Did you see the new late night T.V. ads?

"Bots Gone Wild."

It triggered the V-chip in my tv.

One thing I did notice is G was looking for both listings of www.thedomain.com and thedomain.com

Without the "www" was how many of has had our pages listed years ago, I hope it doesn't evolve into a penalty because my rankings have recently improved.

oh, oh... I just jinxed myself.

webmktg

5:14 pm on Nov 4, 2004 (gmt 0)

10+ Year Member



My website was crawled Yesterday within 15 mins. My website has around 180000 pages. I think Google is going to have a major update of SERPs very soon.

webhound

5:16 pm on Nov 4, 2004 (gmt 0)

10+ Year Member



well its about time there was a major update in the serps.

webmktg

5:17 pm on Nov 4, 2004 (gmt 0)

10+ Year Member



Sorry my website has around 18000 pages 180000

walkman

8:37 pm on Nov 4, 2004 (gmt 0)



still over 300 requests today in one site with about 4000 pages....yesterday was very quiet though.
Stop crawling and start changing the SERPS ;)

sasha

8:47 pm on Nov 4, 2004 (gmt 0)

10+ Year Member



Has anybody seen 'freshly' spidered URLs in SERPS or in their site's index?

They spidered 105,000 pages on Monday and on Wed our site index (on a partially indexed site) was reduced by 3,000 to 15,000!

jnmconsulting

9:02 pm on Nov 4, 2004 (gmt 0)

10+ Year Member



I got hammered by googlebot tuesday, I have to go back and check the version when I get home. But I see lots of new pages when using site:www.mydomain.com. the are listed with just the url and the link for similar pages.

I have not seen any movement in serps for 3 months, probably an off topic issue though.

walkman

9:46 pm on Nov 4, 2004 (gmt 0)



"I have not seen any movement in serps for 3 months, probably an off topic issue though."

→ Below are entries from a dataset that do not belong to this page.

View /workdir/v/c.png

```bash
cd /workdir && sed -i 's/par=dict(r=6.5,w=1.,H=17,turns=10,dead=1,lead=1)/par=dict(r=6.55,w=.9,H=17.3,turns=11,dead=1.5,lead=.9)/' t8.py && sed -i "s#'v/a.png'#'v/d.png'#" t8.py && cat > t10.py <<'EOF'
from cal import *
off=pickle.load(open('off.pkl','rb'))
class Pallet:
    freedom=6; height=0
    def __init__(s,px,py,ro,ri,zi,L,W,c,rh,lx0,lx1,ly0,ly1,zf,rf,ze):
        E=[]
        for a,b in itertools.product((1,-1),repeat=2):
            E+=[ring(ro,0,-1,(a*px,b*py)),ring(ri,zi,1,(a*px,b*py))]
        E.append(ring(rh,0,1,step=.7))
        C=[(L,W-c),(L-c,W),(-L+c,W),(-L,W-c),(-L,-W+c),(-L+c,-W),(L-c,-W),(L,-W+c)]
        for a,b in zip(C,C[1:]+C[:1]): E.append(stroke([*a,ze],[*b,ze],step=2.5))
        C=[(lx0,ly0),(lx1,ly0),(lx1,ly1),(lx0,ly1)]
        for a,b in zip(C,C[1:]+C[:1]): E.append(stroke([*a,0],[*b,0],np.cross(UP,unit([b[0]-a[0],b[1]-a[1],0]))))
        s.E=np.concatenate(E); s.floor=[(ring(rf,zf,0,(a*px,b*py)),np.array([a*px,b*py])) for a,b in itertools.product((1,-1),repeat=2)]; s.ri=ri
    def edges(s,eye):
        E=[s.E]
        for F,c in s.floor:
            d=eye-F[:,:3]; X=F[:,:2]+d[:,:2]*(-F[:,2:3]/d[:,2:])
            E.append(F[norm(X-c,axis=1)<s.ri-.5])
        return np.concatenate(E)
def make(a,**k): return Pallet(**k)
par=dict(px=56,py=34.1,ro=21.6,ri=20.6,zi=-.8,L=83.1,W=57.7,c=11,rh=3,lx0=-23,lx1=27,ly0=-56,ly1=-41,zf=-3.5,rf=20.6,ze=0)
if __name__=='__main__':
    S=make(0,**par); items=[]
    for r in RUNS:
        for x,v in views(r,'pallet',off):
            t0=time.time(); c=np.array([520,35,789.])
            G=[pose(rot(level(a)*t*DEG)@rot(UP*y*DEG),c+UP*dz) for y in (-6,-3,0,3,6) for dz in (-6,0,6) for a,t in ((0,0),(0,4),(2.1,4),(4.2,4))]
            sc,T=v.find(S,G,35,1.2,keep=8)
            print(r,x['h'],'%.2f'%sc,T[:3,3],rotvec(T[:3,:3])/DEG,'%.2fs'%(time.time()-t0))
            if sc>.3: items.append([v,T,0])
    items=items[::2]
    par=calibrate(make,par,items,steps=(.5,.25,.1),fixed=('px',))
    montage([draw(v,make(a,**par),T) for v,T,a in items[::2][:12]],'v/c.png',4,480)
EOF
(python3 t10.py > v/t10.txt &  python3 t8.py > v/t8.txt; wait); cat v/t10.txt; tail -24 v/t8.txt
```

My theory: Google has a major change in filter or algo every 3 months. All the daily updates are based on that algo or filter.

Based on the money I made, I can trace the quartly changes at least since March. The last major update was on the first week of August and another one should be coming within days.

BigJay

9:47 pm on Nov 4, 2004 (gmt 0)

10+ Year Member



Does anyone think this might be related to all the index entries that are URL only?

Perhaps they we maxed out, and in an attempt to list all the pages, showed only URLs where the googlebot was behind.

With an inflow of finds to the crawl, now they can remedy the situation. This could account for the hard crawl.

victor

10:25 pm on Nov 4, 2004 (gmt 0)

WebmasterWorld Senior Member 10+ Year Member



Well if you don't want googlebot to crawl your site, simply block it. It's really simple

I don't think anyone is saying they don't want to be crawled.

We all want Googlebot (and any others) to visit at a civilised rate.

That rate will vary by site, of course, so it should be settable by the webmaster in some way. (MSNBot has got such a mechanism).

Googlebot not only lacks such a mechanism, it has simply gone wild in the last few days.

That's doing evil -- something Google used to claim they don't do. I don't find that acceptable.

PhraSEOlogy

10:54 pm on Nov 4, 2004 (gmt 0)

10+ Year Member



It would be nice if googlebot could be given a directive in the robots.txt to indicate the acceptable number of page fetches per second.

That would certainly prevent webmasters from having to block googlebot if it gets too aggressive.

When you have new content you could increase the crawl rate and then when the pages are indexed - ease back on it.

I am sure a PHD at google can add a line of code to the algo that handles robots.txt to determine the crawl rate.